Nottodaytgankyou · 01/01/2024 15:58

Thank you for your response.

some people seem to have read this as I’ve. Made a huge drama about this at work, am gossiping and raising issues for the man which I have not.

but yup men can carry on messaging people whenever they fancy, light flirting and touching. Completely acceptable.

Oh come on. There was absolutely no mention of staring, messaging, flirting or touching in your first post. Only when people decided that you were the one being a bit odd did you remember. Funny that.

StaunchMomma · 01/01/2024 16:14

MistletoeHolly · 01/01/2024 15:57

But why would she mention her DH other than in passing when that is not what this thread is about?? 🙄 and why don’t you take your own advice and “get over yourself” rather than being nasty to random strangers on the internet

No nastiness. Just truth.

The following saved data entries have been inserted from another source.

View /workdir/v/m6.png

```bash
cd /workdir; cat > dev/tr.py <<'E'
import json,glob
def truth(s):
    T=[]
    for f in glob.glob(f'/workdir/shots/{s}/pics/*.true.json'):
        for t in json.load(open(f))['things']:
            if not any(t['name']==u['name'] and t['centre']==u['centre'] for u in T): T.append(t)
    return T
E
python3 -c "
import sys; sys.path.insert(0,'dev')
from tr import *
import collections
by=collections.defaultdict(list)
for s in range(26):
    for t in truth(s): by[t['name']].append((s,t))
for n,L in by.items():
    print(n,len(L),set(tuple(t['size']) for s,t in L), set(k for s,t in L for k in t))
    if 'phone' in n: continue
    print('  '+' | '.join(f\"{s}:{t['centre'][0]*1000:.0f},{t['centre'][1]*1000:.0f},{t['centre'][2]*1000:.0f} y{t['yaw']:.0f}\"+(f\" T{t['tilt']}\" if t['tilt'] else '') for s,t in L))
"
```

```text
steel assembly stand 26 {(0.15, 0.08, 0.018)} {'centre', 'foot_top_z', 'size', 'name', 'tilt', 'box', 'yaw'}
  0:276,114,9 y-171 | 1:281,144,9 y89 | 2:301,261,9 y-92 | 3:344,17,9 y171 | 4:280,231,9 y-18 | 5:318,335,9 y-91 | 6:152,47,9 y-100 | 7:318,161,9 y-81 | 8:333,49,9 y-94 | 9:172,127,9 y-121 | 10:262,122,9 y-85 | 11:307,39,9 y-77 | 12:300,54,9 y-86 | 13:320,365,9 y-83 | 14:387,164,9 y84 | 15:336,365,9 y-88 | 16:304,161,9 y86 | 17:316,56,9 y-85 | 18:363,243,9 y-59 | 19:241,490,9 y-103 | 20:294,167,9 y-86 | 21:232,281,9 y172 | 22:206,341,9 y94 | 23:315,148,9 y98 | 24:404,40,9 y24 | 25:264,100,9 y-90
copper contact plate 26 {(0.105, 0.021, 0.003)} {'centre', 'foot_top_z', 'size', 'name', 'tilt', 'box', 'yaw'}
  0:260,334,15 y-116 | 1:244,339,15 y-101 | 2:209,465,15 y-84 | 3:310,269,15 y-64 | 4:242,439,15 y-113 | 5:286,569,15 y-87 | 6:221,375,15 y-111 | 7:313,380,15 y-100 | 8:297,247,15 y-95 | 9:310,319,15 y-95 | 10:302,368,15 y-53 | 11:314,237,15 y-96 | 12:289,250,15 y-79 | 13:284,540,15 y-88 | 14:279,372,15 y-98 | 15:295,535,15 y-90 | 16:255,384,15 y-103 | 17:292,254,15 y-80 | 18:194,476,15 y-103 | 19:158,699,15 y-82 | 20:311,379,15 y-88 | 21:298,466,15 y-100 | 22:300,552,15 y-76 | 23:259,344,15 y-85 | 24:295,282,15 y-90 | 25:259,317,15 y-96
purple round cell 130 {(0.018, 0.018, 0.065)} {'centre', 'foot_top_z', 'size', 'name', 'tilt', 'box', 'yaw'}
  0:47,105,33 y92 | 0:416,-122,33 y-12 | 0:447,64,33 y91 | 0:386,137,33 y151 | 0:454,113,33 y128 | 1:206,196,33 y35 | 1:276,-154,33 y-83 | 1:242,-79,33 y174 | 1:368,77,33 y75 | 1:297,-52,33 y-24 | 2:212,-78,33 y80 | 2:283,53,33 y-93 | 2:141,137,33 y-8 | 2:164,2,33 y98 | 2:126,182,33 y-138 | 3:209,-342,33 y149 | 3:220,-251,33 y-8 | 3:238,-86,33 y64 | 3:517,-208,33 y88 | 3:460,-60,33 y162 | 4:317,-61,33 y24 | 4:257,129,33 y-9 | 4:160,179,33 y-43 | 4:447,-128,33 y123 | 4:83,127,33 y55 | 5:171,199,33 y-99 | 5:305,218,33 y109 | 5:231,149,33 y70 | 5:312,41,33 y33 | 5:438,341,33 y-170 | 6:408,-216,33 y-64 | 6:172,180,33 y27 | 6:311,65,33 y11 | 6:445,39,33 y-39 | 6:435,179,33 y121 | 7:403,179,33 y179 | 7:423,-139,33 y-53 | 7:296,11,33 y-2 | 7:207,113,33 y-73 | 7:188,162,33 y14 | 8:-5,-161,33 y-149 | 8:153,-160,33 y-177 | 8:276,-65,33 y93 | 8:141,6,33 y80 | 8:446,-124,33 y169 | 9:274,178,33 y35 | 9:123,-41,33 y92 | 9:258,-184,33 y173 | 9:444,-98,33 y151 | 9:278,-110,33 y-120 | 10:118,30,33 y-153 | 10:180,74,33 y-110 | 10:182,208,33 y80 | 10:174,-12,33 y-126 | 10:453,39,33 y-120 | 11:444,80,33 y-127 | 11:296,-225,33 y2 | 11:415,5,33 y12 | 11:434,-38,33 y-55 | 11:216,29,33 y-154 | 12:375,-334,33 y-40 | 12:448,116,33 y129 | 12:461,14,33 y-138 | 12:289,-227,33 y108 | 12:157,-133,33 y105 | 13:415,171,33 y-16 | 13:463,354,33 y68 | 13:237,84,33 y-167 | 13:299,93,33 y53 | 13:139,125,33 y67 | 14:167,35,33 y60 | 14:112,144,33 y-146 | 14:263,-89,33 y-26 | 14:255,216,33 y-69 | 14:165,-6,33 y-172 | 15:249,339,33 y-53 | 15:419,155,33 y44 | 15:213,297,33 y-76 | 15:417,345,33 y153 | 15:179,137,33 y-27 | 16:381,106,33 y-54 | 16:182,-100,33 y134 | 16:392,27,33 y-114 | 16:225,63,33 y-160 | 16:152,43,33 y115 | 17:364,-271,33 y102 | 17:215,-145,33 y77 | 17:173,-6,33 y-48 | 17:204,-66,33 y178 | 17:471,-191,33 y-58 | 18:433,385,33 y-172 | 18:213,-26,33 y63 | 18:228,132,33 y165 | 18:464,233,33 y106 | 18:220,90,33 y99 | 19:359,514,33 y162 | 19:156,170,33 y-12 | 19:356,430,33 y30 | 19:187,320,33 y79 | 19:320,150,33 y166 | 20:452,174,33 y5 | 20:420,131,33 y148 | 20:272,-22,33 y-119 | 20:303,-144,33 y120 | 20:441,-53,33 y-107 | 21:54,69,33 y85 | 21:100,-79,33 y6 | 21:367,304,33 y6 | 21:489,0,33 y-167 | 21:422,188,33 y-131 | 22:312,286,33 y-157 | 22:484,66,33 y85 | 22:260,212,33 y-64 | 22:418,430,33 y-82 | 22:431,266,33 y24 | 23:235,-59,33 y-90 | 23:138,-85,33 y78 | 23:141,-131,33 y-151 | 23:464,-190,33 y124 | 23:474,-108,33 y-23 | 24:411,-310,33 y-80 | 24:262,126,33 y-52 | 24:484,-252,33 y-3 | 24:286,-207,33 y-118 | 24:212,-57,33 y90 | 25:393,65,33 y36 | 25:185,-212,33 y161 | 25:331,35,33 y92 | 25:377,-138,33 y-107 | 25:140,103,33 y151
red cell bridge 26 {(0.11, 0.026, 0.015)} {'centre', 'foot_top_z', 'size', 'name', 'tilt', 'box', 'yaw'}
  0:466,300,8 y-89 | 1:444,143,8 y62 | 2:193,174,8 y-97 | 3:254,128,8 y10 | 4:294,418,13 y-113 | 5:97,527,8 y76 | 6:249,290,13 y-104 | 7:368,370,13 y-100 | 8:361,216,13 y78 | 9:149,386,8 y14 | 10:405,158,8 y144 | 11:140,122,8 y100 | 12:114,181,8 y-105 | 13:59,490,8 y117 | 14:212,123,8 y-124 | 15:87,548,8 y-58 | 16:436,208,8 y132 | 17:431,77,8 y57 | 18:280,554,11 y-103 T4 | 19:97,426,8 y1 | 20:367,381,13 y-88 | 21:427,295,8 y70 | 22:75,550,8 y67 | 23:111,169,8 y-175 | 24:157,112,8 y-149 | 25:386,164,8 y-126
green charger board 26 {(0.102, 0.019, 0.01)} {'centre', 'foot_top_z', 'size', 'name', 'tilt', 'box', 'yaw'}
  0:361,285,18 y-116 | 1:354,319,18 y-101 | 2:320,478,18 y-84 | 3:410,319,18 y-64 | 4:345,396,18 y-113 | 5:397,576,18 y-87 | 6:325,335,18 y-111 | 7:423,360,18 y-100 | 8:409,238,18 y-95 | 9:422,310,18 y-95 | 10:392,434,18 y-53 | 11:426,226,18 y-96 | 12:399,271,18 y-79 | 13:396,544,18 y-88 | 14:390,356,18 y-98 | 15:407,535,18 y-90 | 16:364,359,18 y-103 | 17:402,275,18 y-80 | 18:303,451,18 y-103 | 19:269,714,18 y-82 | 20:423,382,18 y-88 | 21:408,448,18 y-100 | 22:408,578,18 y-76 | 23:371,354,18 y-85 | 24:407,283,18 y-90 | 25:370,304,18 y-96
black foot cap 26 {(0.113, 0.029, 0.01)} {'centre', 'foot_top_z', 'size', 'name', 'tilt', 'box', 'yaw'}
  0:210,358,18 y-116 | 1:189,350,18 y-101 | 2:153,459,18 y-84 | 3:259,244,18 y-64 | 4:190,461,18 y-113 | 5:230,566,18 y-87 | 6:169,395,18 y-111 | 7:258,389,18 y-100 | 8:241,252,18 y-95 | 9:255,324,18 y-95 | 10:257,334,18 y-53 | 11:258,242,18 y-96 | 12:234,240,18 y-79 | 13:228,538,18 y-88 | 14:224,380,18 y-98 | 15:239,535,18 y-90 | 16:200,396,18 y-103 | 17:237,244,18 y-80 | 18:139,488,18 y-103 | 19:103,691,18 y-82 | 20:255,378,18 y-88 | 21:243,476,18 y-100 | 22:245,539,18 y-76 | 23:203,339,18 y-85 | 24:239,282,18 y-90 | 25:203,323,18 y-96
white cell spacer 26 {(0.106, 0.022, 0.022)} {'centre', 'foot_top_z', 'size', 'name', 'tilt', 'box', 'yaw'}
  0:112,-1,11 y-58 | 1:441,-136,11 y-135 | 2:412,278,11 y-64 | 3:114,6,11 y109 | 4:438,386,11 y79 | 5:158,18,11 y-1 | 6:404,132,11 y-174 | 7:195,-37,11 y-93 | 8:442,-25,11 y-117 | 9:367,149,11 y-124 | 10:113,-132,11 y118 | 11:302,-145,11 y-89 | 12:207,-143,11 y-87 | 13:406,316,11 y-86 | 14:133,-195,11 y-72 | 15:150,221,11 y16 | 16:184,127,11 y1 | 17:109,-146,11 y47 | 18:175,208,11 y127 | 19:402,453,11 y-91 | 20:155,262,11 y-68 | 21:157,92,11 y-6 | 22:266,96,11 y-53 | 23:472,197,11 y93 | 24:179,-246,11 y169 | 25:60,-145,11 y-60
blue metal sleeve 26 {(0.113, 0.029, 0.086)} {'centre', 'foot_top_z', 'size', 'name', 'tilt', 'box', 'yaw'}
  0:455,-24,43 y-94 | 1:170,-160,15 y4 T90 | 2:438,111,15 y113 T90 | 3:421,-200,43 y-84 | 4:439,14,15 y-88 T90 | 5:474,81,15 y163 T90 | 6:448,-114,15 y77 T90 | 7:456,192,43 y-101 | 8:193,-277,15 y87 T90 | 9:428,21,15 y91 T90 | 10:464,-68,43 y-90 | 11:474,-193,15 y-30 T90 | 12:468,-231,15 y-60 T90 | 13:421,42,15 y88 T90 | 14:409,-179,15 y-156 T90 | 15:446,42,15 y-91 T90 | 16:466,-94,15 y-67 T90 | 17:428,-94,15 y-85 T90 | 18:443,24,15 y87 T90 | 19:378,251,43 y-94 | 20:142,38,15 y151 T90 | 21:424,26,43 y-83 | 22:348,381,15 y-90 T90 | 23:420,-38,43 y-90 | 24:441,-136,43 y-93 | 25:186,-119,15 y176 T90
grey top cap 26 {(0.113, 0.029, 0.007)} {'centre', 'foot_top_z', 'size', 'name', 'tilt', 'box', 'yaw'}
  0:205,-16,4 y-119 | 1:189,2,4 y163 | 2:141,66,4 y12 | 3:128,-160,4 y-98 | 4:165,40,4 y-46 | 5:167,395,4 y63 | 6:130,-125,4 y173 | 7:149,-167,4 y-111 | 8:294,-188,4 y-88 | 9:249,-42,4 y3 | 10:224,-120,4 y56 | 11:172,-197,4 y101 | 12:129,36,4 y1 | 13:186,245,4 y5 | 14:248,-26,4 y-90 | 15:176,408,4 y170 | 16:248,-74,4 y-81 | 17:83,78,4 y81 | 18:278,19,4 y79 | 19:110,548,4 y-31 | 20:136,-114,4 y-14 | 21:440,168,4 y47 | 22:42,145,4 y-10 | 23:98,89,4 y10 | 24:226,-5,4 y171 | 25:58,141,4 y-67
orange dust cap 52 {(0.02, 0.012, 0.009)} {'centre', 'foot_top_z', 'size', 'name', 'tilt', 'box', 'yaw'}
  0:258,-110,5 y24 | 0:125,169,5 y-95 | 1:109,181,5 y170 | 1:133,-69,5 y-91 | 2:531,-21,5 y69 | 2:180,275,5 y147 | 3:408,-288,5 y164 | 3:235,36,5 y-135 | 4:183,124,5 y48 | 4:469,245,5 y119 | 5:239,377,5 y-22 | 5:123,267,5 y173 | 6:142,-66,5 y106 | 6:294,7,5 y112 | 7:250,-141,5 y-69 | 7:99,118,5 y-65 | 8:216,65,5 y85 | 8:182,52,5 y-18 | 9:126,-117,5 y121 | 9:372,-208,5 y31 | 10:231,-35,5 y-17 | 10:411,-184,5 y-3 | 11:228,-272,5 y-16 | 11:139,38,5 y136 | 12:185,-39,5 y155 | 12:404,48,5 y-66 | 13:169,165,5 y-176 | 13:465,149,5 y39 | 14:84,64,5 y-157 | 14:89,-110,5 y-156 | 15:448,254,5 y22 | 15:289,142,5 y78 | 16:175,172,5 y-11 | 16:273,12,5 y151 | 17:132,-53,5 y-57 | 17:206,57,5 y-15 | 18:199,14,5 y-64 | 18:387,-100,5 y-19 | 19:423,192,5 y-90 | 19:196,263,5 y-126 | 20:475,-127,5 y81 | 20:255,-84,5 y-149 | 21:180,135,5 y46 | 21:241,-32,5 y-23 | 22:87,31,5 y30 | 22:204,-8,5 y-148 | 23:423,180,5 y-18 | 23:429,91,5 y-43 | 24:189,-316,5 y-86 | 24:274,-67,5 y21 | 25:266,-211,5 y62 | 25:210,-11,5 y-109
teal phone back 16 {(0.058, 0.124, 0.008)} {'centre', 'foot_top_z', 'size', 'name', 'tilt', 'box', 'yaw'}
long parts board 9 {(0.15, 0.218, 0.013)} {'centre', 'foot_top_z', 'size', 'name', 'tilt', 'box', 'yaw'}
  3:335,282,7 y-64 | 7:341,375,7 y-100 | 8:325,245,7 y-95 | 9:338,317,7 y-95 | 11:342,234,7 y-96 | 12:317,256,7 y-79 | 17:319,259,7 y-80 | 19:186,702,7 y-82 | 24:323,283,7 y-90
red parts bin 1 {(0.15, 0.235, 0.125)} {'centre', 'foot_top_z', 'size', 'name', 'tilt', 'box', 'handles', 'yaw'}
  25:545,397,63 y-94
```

She needs to stop and think about how her own actions could cause real harm, rather than pinning everything on someone else.

Her DH would be so upset to read this thread but all she wants to do is blabber on about some bloke absolutely nothing is going on with.

We've ALL had creepy bosses/ flirty co-workers, I'd bet. She says she wants advice to 'get over it' but every time she's told to leave it alone she gets defensive!

TeacherPlease · 01/01/2024 16:36

Nottodaytgankyou · 01/01/2024 15:55

Please don’t stare at staff, contact them outside of working hours and touch them or comment on their family plans. No need.

I’m an absent minded starer. I stop when I catch myself.

I’m not an inappropriate toucher, but might touch someone’s elbow as I squeeze past them at the printer for example. Nothing that other co workers haven’t done to me. Touching can be entirely platonic, and is a known way of building rapport (eg handshakes, light touch of arms, a jovial light tap as part of a joke, a tap on the shoulder to get someone’s attention).

My workplace provides work phones. I’ll text them whenever I like. No obligation to respond, turn it off or put it in a drawer if you want until your working hours. But if I pay for it, so I’ll text it whenever.

And you don’t know what the family plans comment was (I actually thought you meant she had a crush on him too and so didn’t want to have kids with her current partner in case she was going to run off with this new guy).

Snowdogsmitten · 01/01/2024 16:44

Nottodaytgankyou · 01/01/2024 09:35

To me being stared at on its own is creep behaviour but I dunno if people think it’s ok to be stared at at work then 🤷‍♀️

So why do you have a crush on him?! 😵‍💫 this is mental.